Le chaos a éclaté. Tous — mes parents, mes frères — se sont précipités vers elle, un tourbillon de voix inquiètes, de mains fébriles, de mots rassurants.

Pas un seul ne s'est retourné vers moi.

En sang, à moitié aveugle et abandonnée sur la pierre froide.

« Maman… » ai-je soufflé, le mot destiné à un autre monde, ma respiration formant un petit nuage fantomatique dans l'air glacé.

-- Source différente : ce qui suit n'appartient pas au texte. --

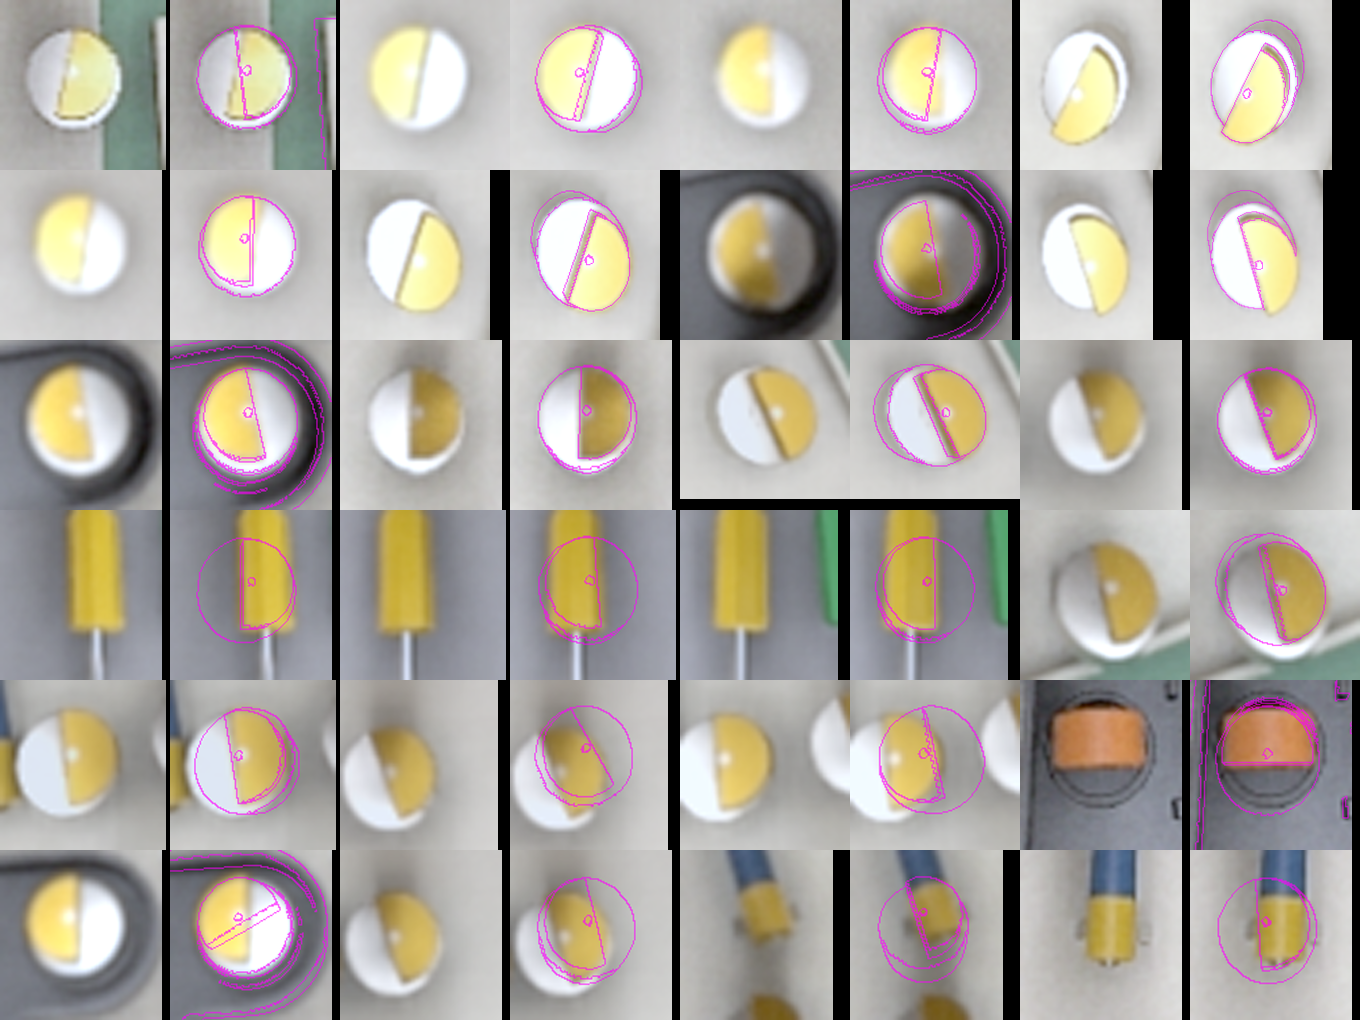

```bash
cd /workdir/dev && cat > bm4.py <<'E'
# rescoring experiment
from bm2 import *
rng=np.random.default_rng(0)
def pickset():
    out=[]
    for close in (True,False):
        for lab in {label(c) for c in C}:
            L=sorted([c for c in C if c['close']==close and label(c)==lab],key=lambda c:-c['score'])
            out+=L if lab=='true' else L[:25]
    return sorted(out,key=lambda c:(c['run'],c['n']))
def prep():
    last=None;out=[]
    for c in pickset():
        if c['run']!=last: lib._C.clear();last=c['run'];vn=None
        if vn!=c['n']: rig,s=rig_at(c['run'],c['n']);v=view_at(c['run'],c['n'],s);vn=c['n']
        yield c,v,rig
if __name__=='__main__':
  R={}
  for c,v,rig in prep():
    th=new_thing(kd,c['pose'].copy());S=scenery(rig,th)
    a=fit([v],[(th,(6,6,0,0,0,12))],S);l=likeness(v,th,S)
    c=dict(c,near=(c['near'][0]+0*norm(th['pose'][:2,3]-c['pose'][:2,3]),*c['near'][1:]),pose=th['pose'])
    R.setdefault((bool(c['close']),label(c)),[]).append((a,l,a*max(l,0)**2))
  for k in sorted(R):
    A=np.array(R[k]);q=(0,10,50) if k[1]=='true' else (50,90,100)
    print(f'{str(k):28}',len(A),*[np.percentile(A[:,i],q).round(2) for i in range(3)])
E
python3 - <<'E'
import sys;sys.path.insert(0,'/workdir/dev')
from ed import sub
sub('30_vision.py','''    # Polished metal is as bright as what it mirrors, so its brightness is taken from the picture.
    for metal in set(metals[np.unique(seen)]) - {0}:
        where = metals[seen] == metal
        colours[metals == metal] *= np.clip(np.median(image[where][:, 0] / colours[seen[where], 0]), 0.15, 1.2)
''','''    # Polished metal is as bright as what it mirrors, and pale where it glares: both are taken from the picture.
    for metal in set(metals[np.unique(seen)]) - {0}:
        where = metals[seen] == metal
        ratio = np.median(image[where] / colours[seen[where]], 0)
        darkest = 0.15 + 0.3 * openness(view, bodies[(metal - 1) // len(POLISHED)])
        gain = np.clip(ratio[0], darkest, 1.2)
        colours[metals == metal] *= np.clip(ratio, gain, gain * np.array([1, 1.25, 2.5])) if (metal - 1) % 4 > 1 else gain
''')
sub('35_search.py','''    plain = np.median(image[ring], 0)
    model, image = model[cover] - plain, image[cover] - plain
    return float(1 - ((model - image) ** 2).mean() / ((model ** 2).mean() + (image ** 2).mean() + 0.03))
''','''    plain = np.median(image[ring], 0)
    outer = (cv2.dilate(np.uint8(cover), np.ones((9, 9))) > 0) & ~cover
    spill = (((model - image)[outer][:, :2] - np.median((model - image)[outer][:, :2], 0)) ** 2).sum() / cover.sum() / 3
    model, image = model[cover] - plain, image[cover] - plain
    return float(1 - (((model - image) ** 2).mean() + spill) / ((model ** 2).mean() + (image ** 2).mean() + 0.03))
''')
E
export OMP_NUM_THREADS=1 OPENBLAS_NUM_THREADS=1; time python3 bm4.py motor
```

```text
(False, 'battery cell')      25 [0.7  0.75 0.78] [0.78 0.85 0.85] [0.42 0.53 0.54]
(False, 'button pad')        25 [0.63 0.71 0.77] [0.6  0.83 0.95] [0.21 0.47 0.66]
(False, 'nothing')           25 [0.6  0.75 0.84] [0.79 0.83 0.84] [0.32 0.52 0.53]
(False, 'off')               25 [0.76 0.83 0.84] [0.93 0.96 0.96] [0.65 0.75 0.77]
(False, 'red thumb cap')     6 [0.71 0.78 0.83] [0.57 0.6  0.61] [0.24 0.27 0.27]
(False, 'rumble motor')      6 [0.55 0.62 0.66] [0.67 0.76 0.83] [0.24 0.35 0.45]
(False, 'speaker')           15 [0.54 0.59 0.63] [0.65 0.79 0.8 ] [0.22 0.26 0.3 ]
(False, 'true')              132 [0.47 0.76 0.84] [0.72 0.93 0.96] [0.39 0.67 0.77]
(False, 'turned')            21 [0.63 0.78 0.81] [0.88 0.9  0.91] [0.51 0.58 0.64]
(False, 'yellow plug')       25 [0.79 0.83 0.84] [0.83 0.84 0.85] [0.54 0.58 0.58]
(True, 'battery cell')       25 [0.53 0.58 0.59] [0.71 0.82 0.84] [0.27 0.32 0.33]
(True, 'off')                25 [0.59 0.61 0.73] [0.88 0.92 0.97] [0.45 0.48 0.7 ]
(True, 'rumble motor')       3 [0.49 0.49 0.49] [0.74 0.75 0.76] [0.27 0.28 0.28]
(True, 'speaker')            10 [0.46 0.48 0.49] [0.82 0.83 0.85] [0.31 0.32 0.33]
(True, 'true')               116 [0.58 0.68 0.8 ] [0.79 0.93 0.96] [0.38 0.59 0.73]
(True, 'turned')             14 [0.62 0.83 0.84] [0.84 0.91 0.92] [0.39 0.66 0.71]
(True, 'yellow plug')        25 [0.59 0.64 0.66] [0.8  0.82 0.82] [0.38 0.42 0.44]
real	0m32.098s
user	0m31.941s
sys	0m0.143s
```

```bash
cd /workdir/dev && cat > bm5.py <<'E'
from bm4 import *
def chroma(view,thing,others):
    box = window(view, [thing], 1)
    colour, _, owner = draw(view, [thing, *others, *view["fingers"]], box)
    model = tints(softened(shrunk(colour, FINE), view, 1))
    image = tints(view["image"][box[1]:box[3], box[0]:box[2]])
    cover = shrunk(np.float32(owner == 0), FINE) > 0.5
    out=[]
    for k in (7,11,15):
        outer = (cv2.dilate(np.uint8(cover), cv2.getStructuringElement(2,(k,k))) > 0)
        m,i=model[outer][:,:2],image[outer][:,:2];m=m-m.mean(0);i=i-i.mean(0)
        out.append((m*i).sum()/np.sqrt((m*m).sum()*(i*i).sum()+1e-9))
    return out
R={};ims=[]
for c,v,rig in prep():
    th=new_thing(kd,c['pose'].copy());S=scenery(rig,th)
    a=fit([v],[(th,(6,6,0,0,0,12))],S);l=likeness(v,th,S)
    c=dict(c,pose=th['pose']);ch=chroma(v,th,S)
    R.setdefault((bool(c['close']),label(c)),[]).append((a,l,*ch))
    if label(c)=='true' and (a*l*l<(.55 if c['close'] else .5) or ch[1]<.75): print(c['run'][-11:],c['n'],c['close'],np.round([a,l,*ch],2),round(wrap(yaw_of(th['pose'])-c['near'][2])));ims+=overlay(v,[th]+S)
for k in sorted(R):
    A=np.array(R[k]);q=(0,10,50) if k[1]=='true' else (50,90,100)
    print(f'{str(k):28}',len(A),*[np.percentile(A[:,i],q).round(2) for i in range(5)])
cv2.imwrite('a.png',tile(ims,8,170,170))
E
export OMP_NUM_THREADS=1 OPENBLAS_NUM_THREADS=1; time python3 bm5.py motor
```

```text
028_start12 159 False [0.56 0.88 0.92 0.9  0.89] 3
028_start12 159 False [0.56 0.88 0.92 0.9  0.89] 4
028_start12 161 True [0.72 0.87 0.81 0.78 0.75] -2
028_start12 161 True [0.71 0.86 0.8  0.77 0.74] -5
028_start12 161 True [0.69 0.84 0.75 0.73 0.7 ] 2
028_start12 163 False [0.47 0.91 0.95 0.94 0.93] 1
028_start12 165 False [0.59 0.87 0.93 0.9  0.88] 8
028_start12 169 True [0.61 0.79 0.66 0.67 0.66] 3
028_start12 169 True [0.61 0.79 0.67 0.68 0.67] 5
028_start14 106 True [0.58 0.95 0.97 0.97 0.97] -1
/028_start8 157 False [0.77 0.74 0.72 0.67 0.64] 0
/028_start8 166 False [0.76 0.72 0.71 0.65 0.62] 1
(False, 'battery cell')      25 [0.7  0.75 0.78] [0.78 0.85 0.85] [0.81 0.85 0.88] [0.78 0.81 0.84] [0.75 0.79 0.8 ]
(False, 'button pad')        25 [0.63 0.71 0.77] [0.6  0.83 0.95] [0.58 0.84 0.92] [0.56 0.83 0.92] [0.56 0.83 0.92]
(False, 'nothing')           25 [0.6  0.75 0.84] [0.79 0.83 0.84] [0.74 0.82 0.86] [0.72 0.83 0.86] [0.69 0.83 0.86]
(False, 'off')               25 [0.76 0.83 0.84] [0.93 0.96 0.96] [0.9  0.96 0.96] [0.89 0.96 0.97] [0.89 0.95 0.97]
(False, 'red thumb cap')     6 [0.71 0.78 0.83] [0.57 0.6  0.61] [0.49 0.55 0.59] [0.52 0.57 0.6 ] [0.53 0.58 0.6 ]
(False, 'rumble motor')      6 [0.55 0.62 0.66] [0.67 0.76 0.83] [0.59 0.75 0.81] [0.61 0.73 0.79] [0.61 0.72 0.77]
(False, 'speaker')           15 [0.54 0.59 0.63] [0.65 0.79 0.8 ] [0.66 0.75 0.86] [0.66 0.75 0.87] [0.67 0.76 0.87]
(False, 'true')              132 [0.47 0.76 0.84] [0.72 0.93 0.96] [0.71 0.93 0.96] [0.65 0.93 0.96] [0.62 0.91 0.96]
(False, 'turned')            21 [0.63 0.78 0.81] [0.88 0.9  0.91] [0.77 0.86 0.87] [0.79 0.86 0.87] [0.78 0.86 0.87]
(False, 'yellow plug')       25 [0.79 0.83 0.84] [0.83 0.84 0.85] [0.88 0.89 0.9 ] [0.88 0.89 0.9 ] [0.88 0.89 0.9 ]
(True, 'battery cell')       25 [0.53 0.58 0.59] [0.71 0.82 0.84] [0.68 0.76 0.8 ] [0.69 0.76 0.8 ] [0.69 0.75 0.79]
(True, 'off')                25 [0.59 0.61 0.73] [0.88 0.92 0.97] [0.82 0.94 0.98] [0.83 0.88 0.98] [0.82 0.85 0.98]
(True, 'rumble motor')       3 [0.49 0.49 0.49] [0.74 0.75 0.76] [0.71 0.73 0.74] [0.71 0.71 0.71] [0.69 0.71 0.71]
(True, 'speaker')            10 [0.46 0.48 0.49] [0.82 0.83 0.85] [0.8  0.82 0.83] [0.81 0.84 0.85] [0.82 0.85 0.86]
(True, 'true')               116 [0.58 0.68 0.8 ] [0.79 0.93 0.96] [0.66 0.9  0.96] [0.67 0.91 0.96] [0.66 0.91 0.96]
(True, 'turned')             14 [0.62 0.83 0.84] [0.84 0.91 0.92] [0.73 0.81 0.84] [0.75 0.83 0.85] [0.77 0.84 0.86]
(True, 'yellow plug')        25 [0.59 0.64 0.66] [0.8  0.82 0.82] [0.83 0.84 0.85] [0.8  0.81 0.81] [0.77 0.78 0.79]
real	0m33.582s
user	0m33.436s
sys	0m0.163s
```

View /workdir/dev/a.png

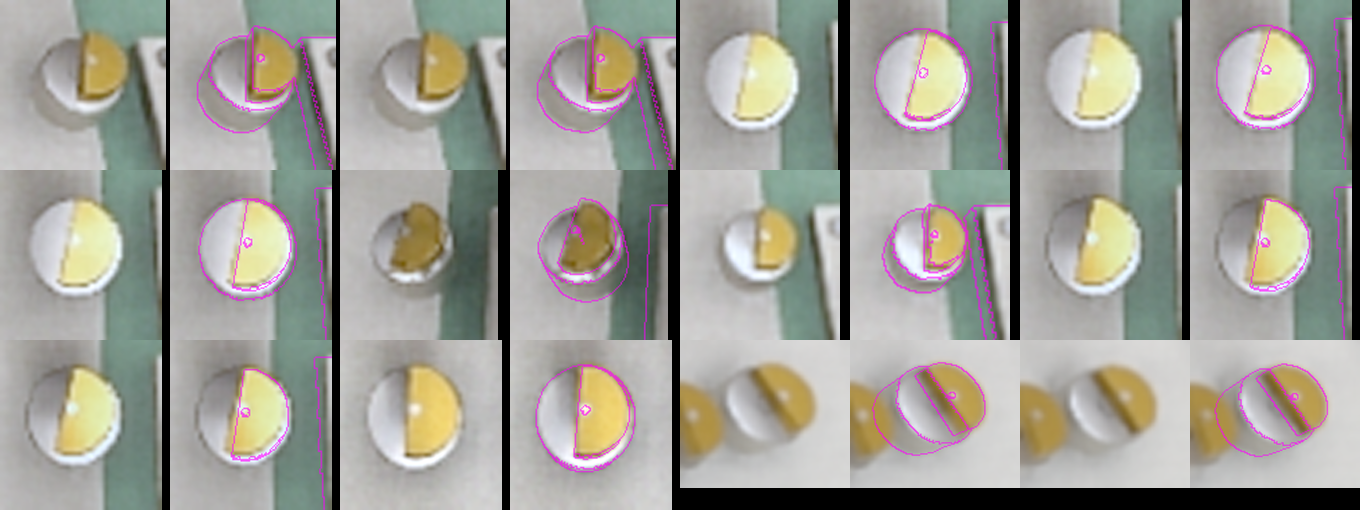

Les larmes que je ne pouvais plus retenir se sont mêlées au sang, la brûlure du sel s'infiltrant dans la plaie ouverte comme de l'acide. Je tremblais — non pas du froid — mais de la rupture finale et absolue d'une espérance dont je n'avais même pas conscience.

En m'appuyant contre la paroi rugueuse, je me suis hissée debout, une main serrée contre le ravage de mon visage. L'odeur cuivrée de mon propre sang emplissait mes narines. Je devais bouger. Maintenant.

Le Murmure-Ancestral a hurlé dans mon crâne — non plus une voix, mais une vague brute d'urgence panique et incontrôlée.

« ALERTE ! LE WARG-D'OMBRE S'ÉVEILLE ! LES ANCIENS SCEAUX S'ÉCROULENT ! SA PRISON VA CÉDER DANS MOINS DE TRENTE MINUTES ! IL VA DÉVORER TOUTE LA MEUTE ! TOUT LE MONDE ! VA AU CŒUR DE LA GUEULE-DES-TÉNÈBRES ! IMMÉDIATEMENT !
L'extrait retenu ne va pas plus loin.